- Directed by: Pupi Avati
- Screenplay by: Pupi Avati; Cesare Bornazzini;
- Story by: Pupi Avati; Maurizio Costanzo; Antonio Avati;
- Produced by: Gianni Minervini; Antonio Avati;
- Cinematography: Franco Delli Colli
- Edited by: Piera Gabutti
- Music by: Amedeo Tomassi
- Production company: A.M.A. Film
- Distributed by: Impegno Cinematografico
- Release date: 24 March 1979 (Italy);
- Running time: 104 minutes
- Country: Italy

= Le strelle nel fosso =

Le strelle nel fosso is a 1979 Italian film directed by Pupi Avati.

==Cast==
- Lino Capolicchio as Silvano
- Gianni Cavina as Marione
- Carlo Delle Piane as Bracco
- Giulio Pizzirani as Marzio
- Roberta Paladini as Olimpia

==Production==
Following the release of his autobiographical television film Jazz Band, director Pupi Avati conceived and shot his next film Le strelle nel fosso in July 1978. The film's story was developed while filming on a very low budget, with actor Giulio Pizzirani stating that he did not know anything about the script and that Pupi Avati gave the actors sheets of papers with lines to remember which he would repeat and occasionally improvise on.
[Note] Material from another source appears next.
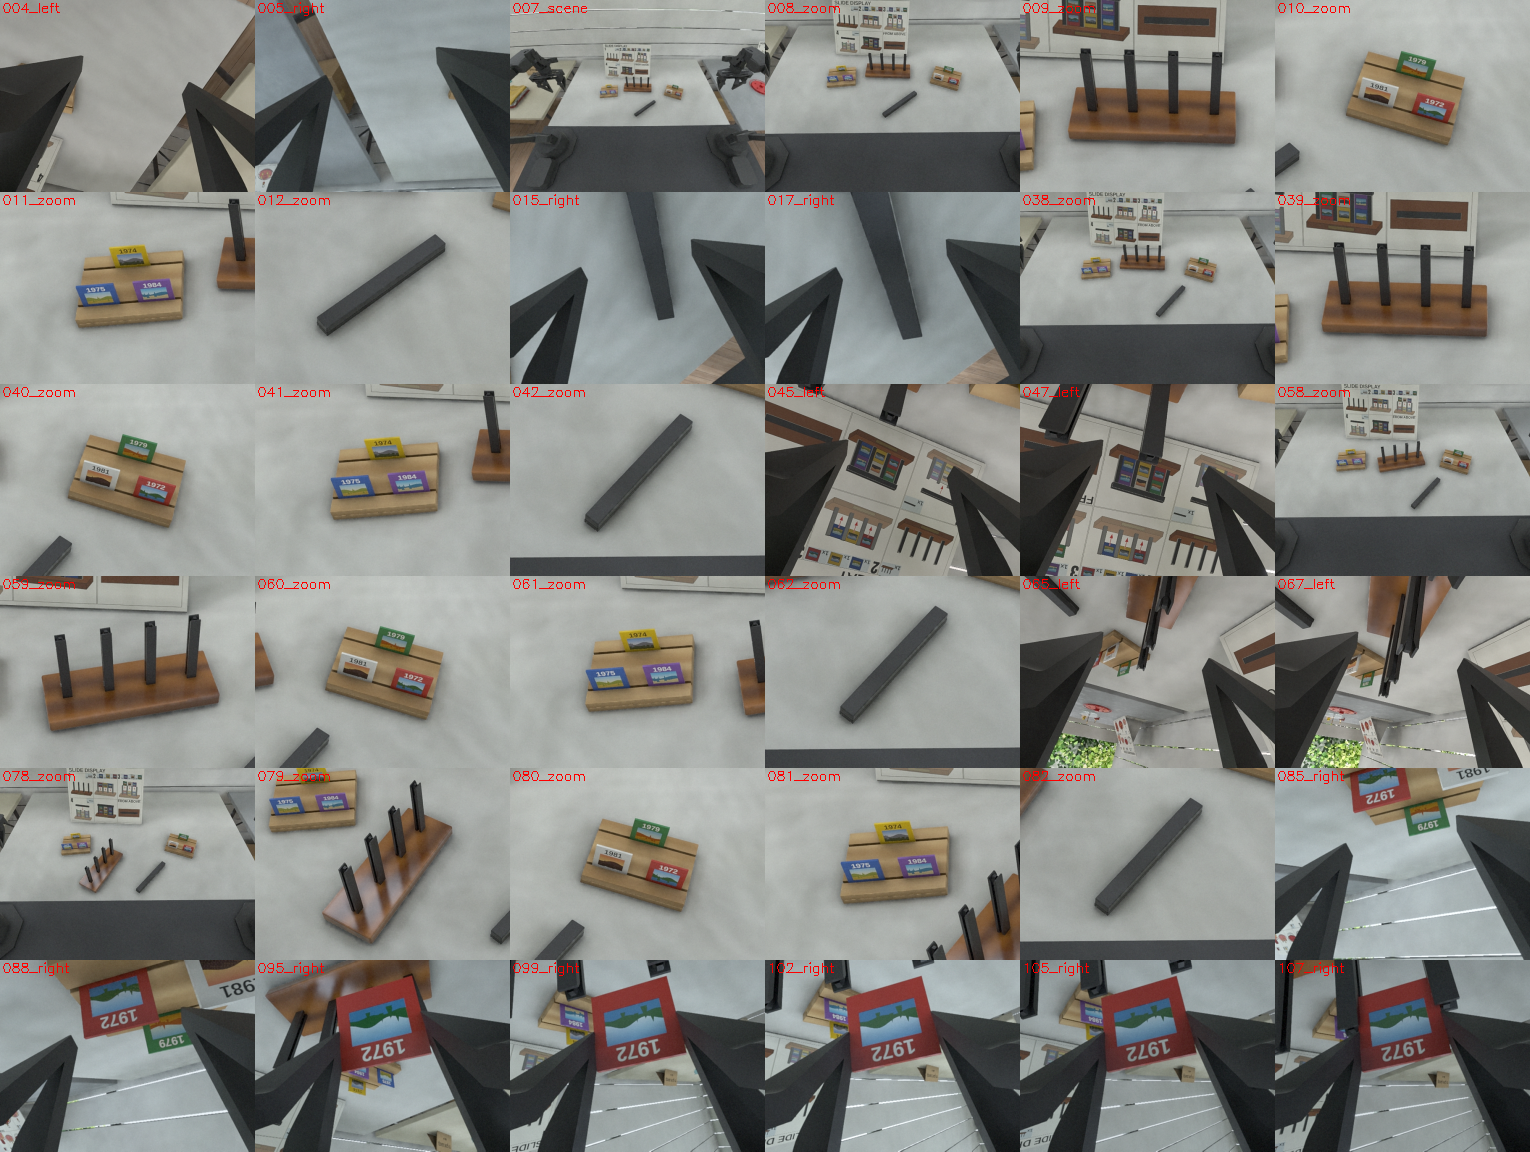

Pizzirani described the process as "traumatic". Cesare Bastelli, the assistant director on the film stated that he found an injured seagull while filming which led to Pupi Avati writing a scene where Cavina finds a bird and takes it into her kitchen.

==Release==
Le strelle nel fosso was distributed theatrically in Italy by Impegno Cinematografico on 24 March 1979. The film grossed a total of 24 million Italian lire on its domestic release which Italian film historian and critic Roberto Curti describing the film as a financial flop.

==Reception==
Critic Tullio Kezich wrote on the film, stating that even though Pupi Avati "returns to the Fantastic inspiration of his earliest and best experiments, loses along the way every naturalness and results in almost always manneristic excitement" Elliott Stein wrote on The Village Voice that "this elegiac fable is irresistible, and Avati's remarkable feeling for landscape has never been put to better use".